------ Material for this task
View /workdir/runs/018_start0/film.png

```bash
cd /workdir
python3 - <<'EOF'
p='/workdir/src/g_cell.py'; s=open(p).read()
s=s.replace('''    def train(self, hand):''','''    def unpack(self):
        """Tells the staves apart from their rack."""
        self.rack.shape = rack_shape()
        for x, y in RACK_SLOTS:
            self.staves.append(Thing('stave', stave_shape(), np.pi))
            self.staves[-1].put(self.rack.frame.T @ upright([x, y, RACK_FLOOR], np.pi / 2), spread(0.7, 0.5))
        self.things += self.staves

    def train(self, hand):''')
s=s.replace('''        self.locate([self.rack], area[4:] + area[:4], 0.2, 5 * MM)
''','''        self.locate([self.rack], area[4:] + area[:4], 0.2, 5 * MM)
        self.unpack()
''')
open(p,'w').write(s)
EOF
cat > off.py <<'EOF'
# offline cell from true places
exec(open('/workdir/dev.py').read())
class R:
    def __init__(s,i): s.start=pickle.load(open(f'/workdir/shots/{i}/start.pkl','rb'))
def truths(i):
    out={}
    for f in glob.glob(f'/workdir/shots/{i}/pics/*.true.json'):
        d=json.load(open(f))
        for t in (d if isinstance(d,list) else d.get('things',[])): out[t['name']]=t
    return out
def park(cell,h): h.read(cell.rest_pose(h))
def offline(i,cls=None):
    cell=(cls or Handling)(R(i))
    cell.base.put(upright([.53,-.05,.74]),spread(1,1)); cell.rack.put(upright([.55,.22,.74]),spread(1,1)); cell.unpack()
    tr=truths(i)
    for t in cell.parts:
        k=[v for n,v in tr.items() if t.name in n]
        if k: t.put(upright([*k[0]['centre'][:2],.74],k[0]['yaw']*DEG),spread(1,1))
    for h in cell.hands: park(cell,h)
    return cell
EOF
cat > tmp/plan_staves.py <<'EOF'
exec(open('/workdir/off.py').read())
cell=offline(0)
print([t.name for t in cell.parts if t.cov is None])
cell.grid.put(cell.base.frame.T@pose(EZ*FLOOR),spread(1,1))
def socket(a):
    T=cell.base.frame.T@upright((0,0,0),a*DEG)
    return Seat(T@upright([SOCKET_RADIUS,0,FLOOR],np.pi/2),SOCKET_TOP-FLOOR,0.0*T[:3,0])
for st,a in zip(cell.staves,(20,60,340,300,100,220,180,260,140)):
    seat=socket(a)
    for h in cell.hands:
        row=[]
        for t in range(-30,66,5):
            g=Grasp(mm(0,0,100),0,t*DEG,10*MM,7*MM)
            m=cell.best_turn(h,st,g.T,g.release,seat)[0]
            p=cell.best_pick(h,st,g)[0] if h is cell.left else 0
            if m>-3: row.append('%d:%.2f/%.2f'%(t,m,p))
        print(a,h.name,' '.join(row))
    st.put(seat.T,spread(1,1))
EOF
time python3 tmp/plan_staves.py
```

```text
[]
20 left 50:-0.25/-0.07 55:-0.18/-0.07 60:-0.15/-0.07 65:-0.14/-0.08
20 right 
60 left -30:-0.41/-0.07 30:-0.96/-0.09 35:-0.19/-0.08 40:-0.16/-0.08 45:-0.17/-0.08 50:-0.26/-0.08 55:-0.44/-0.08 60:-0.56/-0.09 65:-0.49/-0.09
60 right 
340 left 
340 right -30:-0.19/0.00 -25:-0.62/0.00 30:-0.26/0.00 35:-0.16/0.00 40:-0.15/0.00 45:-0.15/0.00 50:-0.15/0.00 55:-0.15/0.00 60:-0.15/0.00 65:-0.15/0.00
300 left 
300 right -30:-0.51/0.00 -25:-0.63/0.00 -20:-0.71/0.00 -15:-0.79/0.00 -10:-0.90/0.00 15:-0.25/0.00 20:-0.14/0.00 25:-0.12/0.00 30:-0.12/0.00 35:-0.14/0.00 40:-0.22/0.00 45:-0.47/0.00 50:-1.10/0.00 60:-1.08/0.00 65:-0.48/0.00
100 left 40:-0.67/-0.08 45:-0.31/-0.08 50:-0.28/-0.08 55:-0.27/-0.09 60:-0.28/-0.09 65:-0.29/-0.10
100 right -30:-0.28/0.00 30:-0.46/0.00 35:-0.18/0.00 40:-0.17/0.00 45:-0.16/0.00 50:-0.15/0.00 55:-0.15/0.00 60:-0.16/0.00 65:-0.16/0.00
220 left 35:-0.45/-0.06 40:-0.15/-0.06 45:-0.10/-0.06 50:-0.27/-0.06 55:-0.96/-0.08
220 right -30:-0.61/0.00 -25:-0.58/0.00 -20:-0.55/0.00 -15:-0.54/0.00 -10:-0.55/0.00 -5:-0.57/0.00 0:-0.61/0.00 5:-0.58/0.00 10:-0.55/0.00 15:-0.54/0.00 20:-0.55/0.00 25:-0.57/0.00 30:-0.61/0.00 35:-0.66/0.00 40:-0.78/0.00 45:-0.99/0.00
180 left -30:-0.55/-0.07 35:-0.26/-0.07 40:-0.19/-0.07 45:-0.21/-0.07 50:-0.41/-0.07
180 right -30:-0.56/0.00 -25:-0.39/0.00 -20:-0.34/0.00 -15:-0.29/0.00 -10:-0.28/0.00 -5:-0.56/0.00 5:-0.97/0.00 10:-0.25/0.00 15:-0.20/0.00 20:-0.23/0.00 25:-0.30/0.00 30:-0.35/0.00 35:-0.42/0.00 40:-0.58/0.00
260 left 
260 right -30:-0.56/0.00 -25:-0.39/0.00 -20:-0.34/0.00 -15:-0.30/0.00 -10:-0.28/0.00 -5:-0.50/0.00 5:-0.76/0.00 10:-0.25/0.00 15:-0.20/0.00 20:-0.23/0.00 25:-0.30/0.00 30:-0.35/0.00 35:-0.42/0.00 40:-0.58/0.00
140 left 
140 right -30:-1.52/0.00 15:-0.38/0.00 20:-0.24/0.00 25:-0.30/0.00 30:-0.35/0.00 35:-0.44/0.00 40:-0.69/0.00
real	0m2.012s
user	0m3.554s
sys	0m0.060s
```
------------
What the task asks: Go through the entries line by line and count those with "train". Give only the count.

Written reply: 2